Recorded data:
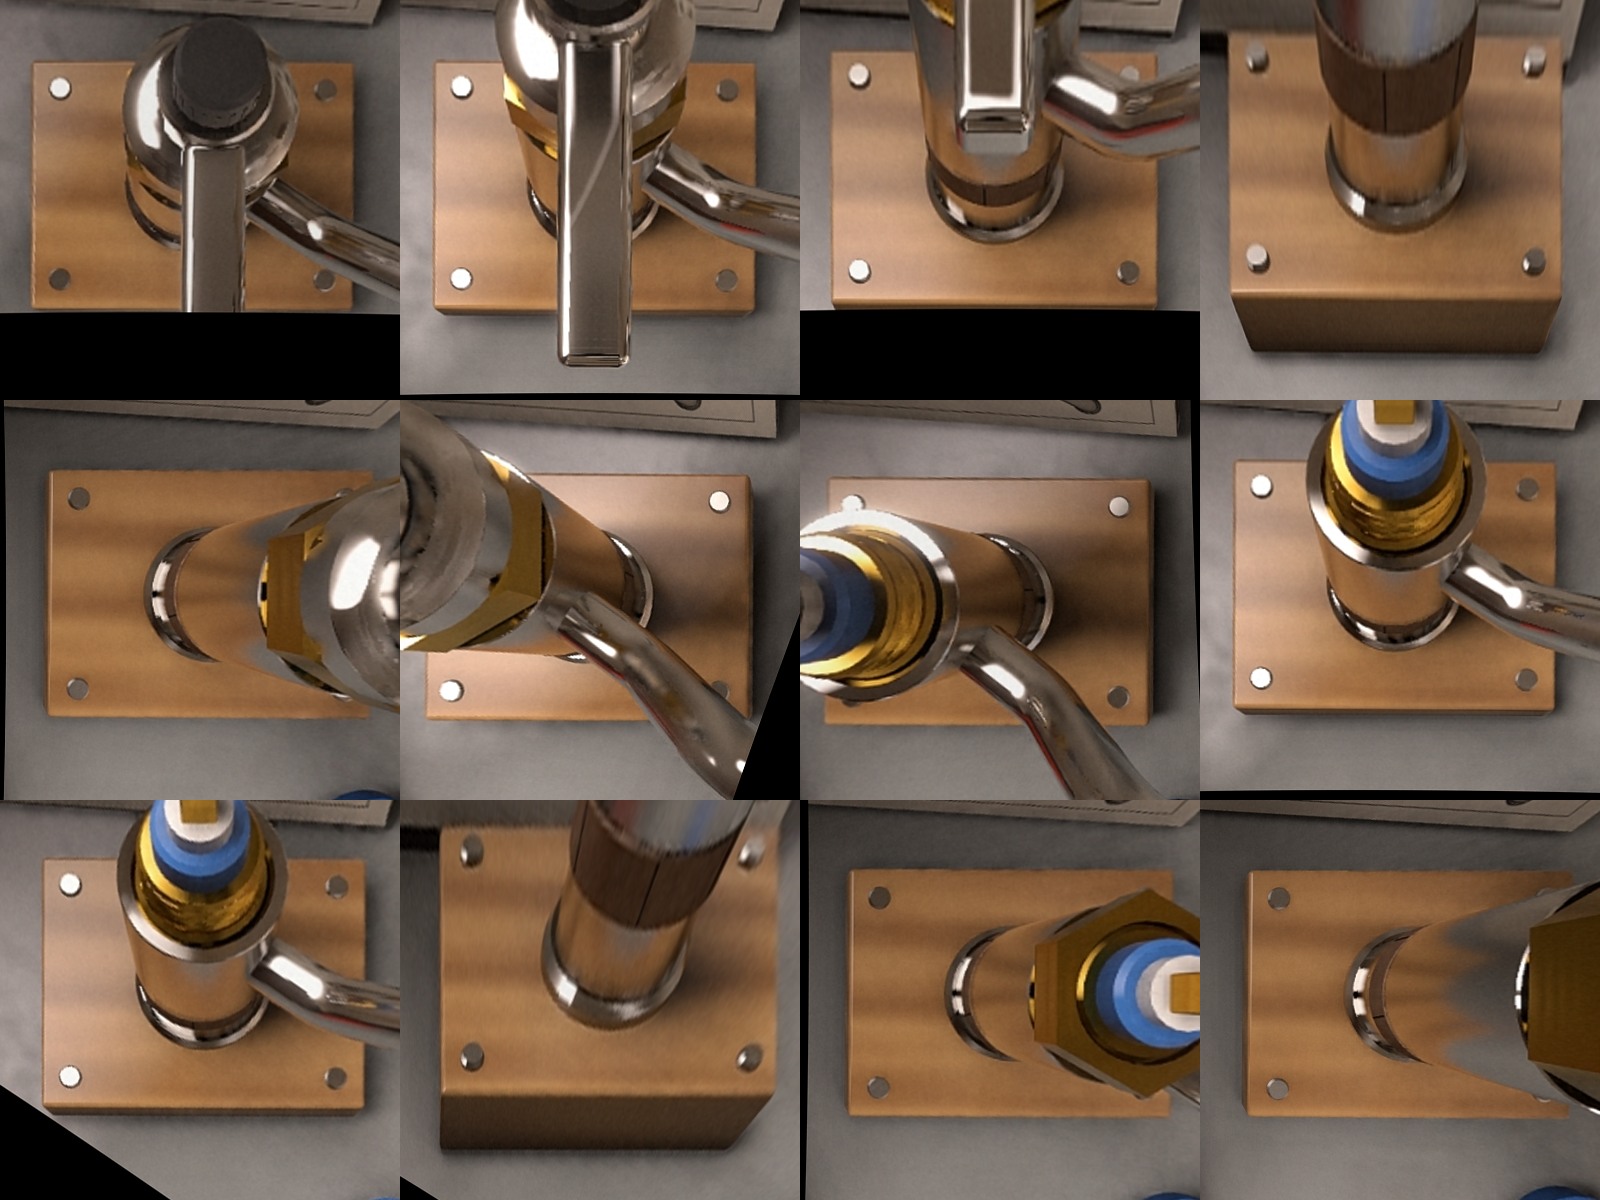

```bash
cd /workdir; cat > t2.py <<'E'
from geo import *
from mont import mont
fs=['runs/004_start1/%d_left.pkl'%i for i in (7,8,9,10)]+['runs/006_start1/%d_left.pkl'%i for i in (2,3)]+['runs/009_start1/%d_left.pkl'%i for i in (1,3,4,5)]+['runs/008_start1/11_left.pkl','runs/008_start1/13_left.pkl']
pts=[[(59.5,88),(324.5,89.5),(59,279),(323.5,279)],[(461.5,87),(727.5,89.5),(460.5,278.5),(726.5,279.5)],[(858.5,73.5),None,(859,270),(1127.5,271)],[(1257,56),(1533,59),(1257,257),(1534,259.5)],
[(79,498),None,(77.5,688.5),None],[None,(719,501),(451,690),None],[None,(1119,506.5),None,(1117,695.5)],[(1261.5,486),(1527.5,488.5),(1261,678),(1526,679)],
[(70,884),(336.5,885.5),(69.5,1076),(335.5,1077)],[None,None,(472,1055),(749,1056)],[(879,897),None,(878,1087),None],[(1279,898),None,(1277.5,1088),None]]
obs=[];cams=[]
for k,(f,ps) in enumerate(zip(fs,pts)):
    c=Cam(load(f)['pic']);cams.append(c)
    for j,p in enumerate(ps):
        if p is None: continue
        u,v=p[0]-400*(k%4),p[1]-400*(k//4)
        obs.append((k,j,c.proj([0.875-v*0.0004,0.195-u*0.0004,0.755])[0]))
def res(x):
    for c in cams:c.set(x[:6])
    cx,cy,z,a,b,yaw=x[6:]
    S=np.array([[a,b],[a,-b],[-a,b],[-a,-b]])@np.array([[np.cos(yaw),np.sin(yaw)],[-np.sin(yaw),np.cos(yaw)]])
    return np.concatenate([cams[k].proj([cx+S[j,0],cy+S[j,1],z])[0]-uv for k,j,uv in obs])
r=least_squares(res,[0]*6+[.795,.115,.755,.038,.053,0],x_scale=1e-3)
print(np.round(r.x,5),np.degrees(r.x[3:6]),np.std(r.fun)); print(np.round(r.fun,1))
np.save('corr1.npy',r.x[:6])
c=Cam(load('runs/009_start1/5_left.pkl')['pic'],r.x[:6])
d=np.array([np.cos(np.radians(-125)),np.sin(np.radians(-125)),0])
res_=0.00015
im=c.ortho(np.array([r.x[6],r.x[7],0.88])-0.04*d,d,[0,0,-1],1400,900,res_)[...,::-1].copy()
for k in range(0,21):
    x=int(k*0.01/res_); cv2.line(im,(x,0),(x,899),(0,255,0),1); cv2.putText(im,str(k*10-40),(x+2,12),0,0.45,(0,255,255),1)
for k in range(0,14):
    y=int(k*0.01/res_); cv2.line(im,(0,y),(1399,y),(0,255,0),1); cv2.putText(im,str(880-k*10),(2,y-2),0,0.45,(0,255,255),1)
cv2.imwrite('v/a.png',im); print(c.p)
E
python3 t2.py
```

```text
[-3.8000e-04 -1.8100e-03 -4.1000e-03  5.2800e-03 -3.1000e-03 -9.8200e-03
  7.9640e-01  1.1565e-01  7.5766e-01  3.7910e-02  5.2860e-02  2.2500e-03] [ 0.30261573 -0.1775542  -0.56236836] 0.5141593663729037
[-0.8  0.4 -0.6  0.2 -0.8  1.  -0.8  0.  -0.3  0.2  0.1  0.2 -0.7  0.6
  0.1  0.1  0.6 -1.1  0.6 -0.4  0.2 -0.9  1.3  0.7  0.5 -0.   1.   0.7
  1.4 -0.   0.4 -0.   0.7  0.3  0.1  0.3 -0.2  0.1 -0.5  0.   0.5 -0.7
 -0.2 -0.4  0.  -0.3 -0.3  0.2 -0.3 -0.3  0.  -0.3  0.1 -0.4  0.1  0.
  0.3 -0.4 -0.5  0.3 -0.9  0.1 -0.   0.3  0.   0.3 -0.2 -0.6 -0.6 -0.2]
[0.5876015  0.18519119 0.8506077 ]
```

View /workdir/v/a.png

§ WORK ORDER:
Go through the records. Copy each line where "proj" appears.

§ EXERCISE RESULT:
        obs.append((k,j,c.proj([0.875-v*0.0004,0.195-u*0.0004,0.755])[0]))
    return np.concatenate([cams[k].proj([cx+S[j,0],cy+S[j,1],z])[0]-uv for k,j,uv in obs])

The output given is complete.